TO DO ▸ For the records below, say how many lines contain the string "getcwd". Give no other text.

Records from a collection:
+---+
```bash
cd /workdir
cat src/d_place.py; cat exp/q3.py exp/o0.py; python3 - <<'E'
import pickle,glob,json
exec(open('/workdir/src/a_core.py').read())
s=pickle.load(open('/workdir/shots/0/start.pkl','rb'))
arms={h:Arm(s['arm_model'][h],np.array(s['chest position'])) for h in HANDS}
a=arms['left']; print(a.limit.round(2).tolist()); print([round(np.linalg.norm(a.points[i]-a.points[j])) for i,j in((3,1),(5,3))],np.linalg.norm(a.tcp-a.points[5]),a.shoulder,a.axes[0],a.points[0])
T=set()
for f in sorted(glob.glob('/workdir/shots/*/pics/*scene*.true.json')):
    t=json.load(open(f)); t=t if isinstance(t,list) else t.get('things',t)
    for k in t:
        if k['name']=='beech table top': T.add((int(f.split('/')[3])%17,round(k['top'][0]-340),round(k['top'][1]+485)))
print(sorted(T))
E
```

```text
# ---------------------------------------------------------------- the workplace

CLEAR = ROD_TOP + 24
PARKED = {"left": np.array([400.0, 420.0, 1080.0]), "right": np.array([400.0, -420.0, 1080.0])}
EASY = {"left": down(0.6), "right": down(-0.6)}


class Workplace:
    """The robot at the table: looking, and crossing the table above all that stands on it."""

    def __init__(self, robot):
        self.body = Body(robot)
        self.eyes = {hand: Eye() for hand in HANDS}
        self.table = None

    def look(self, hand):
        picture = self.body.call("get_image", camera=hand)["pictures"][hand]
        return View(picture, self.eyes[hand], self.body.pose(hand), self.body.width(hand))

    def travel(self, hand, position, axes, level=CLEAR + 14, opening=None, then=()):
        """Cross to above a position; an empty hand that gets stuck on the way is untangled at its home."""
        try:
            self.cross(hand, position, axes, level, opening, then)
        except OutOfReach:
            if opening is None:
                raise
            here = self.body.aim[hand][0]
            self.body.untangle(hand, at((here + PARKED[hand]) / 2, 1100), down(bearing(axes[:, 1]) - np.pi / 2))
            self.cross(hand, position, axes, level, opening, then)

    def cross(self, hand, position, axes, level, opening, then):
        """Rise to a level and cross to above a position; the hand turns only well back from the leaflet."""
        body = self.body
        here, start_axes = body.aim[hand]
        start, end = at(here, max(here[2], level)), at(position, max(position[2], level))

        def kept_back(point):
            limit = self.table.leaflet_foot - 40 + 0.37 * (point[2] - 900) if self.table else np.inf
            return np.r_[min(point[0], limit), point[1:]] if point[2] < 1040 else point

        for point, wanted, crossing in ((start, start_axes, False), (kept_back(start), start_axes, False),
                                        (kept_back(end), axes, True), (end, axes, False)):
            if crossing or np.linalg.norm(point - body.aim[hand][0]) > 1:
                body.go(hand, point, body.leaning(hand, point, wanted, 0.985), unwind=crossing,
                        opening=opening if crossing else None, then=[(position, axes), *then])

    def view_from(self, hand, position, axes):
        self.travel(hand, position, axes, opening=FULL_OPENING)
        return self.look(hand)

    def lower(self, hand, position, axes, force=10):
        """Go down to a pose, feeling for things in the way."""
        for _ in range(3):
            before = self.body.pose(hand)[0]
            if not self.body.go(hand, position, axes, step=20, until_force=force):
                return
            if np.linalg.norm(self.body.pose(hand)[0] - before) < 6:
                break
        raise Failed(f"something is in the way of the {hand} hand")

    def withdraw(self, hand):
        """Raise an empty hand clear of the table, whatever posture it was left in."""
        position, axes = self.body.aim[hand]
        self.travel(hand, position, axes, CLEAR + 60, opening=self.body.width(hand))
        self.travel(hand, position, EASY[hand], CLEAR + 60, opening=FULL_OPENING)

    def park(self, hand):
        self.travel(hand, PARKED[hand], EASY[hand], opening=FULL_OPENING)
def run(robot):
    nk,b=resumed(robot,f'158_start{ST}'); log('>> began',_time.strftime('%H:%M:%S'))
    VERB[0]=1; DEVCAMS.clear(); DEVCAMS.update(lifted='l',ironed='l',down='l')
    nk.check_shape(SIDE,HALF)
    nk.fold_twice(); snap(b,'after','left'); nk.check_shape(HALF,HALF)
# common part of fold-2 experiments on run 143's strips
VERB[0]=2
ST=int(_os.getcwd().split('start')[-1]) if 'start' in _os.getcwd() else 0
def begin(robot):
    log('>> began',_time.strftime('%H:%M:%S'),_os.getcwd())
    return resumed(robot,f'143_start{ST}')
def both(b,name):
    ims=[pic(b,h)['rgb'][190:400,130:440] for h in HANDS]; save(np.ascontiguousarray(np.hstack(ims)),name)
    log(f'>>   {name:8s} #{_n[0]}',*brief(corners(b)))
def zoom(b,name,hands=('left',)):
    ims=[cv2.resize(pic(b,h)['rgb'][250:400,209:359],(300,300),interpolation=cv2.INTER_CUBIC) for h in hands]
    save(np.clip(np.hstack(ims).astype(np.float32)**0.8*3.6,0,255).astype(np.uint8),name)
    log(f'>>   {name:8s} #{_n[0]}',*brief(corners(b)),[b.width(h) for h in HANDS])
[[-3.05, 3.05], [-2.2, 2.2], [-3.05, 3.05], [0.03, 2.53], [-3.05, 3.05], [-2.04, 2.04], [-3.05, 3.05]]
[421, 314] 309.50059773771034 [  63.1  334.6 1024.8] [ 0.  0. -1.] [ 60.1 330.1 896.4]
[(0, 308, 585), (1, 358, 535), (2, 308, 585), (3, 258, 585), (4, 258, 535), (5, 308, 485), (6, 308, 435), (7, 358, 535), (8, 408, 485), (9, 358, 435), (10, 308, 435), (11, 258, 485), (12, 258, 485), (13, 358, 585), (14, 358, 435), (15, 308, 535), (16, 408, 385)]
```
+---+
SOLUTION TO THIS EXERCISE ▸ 2